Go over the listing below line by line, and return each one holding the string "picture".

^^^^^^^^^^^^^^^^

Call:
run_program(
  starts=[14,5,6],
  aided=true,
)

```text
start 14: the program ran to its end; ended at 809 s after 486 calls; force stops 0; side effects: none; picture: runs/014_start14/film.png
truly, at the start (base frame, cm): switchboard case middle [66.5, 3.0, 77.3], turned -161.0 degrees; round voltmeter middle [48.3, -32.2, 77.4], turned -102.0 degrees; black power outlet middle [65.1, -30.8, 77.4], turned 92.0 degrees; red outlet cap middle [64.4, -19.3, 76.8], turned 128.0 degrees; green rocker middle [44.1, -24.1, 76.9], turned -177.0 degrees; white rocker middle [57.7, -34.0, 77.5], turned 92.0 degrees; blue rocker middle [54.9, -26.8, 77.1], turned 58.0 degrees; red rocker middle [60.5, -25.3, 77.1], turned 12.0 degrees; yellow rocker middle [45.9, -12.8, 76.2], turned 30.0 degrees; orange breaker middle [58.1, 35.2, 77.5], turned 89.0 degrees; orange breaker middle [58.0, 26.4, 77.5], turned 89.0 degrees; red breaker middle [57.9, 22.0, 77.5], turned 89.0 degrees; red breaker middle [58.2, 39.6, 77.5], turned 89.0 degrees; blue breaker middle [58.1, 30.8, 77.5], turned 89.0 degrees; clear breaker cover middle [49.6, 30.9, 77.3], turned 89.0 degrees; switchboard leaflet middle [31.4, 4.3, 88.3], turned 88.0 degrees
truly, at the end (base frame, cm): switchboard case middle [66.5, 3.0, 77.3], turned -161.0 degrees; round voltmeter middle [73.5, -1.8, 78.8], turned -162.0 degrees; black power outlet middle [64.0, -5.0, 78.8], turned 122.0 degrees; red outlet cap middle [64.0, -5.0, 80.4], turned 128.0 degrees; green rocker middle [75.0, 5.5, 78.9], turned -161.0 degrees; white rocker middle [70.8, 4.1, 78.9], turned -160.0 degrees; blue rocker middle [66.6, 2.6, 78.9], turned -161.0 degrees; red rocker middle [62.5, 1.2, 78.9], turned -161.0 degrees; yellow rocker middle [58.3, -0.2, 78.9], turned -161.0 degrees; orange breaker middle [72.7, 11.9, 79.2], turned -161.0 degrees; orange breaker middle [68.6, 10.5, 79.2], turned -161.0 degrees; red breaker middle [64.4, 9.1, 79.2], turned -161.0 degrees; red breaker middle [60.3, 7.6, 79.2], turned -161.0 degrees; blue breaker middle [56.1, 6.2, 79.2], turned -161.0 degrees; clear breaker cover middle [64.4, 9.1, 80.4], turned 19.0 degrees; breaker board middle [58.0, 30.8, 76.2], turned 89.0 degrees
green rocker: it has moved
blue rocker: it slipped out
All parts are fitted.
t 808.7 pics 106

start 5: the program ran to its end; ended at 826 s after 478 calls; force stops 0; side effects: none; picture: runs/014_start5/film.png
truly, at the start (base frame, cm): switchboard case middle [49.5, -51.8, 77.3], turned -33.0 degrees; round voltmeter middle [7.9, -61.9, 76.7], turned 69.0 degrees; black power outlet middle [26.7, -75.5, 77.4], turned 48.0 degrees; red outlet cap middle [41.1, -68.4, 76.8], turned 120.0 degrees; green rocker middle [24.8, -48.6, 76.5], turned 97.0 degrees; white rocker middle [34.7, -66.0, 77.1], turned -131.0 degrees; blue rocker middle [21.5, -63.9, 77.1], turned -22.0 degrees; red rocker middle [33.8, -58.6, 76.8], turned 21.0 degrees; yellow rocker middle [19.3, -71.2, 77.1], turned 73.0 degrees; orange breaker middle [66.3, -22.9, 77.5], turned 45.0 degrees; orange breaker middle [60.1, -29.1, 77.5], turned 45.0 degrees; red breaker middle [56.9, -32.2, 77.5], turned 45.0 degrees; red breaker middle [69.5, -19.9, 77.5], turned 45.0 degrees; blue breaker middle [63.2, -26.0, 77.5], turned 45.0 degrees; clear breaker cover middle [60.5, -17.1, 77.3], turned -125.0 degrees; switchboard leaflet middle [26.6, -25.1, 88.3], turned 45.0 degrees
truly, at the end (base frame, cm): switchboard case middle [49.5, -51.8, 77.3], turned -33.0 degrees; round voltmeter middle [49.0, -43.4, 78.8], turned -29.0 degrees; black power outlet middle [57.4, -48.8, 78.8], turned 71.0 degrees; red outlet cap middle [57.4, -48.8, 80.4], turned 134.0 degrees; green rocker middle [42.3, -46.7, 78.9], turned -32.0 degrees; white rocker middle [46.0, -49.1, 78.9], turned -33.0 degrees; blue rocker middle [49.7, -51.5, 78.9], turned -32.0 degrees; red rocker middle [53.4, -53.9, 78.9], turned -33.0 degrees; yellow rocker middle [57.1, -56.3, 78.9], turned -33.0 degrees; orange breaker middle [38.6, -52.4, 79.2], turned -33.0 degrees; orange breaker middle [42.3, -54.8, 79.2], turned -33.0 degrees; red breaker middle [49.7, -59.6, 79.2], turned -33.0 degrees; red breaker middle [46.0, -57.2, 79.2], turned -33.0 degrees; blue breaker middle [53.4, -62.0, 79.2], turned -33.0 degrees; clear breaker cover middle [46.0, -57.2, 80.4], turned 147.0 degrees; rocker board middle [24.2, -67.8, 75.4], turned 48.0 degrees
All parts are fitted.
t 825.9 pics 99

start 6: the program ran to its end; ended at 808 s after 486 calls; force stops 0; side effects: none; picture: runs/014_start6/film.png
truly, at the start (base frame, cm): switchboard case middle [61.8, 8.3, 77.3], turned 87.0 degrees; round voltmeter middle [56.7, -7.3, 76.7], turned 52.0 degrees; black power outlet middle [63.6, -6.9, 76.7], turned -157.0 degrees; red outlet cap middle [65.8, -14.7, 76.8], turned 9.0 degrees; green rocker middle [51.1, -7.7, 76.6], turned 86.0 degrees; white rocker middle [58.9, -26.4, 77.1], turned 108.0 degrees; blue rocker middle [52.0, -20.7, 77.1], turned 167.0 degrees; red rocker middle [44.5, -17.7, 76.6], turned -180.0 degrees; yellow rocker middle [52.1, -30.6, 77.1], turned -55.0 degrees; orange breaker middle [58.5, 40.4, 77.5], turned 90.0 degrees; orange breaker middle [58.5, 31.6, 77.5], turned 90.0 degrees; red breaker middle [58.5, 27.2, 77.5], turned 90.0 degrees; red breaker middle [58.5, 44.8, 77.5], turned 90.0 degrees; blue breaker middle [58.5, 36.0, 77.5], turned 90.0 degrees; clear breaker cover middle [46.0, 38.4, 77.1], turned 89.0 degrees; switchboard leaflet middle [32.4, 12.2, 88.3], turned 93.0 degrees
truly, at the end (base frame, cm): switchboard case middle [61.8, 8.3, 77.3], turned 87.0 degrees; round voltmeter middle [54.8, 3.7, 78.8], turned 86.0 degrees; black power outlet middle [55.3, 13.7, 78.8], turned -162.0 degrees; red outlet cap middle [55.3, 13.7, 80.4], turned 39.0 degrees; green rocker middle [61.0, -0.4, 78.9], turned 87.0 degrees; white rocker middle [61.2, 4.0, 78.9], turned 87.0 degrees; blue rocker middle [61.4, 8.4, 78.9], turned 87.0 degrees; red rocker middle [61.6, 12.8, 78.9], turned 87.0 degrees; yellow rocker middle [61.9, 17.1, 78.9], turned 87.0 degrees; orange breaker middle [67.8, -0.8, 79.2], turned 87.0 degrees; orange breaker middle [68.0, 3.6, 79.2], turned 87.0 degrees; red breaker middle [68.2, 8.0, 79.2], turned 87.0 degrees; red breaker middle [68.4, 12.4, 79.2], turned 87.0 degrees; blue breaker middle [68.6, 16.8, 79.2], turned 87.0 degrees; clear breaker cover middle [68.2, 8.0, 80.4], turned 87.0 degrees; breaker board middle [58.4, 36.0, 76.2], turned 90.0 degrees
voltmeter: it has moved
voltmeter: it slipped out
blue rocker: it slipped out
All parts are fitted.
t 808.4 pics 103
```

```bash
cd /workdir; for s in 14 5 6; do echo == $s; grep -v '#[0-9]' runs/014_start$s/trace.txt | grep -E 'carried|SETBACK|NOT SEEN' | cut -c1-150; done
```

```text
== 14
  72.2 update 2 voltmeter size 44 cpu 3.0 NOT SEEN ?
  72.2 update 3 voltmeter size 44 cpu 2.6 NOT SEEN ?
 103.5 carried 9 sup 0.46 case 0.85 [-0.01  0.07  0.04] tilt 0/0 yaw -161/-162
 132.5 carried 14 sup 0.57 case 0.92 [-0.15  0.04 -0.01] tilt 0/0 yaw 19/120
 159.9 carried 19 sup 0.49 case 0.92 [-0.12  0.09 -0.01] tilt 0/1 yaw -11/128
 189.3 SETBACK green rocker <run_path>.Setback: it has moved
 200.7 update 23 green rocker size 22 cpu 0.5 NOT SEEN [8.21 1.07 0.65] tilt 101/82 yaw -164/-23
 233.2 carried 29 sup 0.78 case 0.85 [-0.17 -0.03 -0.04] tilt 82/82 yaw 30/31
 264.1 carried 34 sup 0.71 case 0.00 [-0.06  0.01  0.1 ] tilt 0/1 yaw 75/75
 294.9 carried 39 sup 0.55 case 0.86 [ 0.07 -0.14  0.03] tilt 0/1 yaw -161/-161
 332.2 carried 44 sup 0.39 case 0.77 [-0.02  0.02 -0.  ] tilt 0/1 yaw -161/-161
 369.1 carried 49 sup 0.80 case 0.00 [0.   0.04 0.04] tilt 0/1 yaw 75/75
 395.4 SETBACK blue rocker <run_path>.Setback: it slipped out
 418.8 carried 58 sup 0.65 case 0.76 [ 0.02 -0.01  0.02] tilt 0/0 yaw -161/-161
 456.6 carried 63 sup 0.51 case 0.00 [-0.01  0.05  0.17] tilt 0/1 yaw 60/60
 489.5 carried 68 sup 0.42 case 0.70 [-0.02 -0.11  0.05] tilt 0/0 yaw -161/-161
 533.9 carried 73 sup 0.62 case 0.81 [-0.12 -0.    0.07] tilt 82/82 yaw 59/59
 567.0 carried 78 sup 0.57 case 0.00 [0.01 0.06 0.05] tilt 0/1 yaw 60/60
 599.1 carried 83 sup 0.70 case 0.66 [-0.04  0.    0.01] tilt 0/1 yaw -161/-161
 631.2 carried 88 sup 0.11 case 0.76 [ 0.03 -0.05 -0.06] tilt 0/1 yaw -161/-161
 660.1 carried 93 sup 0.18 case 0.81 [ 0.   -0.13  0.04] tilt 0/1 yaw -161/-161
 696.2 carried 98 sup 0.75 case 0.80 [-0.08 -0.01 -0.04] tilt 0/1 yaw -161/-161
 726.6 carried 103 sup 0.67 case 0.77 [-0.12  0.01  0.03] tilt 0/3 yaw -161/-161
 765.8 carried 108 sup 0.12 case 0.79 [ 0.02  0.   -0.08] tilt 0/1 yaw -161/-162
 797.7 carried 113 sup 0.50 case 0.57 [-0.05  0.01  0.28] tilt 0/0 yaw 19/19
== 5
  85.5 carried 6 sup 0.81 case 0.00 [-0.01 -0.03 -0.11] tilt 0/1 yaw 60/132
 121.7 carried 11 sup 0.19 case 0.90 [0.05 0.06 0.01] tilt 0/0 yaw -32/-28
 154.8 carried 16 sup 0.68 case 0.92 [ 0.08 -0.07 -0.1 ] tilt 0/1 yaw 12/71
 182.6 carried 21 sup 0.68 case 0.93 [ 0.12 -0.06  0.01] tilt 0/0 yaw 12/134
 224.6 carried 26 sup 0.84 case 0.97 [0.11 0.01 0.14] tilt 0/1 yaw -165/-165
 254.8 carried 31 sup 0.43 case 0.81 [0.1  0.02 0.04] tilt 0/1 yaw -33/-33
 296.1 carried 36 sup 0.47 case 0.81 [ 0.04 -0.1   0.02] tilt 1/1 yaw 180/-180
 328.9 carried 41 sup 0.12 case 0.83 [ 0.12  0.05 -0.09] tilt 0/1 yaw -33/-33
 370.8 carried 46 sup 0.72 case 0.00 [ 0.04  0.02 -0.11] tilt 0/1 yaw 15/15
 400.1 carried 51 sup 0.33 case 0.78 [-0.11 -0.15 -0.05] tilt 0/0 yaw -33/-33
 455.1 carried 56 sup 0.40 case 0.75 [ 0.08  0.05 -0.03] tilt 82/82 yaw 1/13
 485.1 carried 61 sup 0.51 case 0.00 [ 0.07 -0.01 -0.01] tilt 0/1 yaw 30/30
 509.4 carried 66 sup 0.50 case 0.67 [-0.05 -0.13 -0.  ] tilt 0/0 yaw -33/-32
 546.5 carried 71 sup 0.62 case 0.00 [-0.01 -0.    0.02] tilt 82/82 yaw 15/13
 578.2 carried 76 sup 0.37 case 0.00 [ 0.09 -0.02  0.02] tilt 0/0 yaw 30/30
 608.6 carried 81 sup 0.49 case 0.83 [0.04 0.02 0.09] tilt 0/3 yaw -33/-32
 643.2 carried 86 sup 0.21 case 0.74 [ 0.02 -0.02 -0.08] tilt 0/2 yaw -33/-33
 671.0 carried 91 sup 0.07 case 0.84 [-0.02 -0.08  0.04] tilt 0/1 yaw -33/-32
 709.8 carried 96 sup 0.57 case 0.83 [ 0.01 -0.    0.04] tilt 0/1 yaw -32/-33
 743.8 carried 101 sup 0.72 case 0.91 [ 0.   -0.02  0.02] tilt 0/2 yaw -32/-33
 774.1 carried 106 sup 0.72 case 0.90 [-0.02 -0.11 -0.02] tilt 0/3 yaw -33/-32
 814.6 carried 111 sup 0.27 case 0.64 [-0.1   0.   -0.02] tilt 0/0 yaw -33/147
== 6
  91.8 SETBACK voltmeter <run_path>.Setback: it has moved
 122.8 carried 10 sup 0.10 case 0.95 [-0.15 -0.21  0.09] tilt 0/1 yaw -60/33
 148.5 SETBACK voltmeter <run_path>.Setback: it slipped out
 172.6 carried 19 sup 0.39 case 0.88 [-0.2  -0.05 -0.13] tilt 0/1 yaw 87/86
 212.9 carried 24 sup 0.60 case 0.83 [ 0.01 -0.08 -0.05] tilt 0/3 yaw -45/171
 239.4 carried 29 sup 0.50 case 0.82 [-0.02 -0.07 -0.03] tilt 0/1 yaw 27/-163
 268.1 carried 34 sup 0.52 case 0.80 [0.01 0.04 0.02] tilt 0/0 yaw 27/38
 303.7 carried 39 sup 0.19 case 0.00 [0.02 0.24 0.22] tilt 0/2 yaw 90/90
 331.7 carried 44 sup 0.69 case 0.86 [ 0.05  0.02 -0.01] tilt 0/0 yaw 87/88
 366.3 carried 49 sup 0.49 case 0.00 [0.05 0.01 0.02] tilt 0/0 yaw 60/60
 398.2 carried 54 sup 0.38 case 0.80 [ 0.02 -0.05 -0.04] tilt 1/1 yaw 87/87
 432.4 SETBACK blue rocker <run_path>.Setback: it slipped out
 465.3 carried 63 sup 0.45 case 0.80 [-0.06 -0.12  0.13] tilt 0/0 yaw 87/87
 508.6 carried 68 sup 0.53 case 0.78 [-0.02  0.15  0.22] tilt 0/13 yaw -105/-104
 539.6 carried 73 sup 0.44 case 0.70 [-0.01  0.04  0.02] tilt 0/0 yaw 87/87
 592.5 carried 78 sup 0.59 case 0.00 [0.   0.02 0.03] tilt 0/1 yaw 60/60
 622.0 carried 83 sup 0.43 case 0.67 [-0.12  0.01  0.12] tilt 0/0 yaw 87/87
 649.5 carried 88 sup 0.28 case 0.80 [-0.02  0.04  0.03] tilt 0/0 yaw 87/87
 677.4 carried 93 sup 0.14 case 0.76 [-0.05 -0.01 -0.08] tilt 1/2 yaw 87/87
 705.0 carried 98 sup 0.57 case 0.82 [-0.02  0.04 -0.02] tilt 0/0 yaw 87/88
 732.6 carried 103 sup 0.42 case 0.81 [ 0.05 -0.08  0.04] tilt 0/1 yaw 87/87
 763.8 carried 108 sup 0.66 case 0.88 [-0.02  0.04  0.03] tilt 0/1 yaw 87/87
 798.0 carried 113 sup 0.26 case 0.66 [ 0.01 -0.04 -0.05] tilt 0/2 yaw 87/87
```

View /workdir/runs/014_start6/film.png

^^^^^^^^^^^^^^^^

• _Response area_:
start 14: the program ran to its end; ended at 809 s after 486 calls; force stops 0; side effects: none; picture: runs/014_start14/film.png
start 5: the program ran to its end; ended at 826 s after 478 calls; force stops 0; side effects: none; picture: runs/014_start5/film.png
start 6: the program ran to its end; ended at 808 s after 486 calls; force stops 0; side effects: none; picture: runs/014_start6/film.png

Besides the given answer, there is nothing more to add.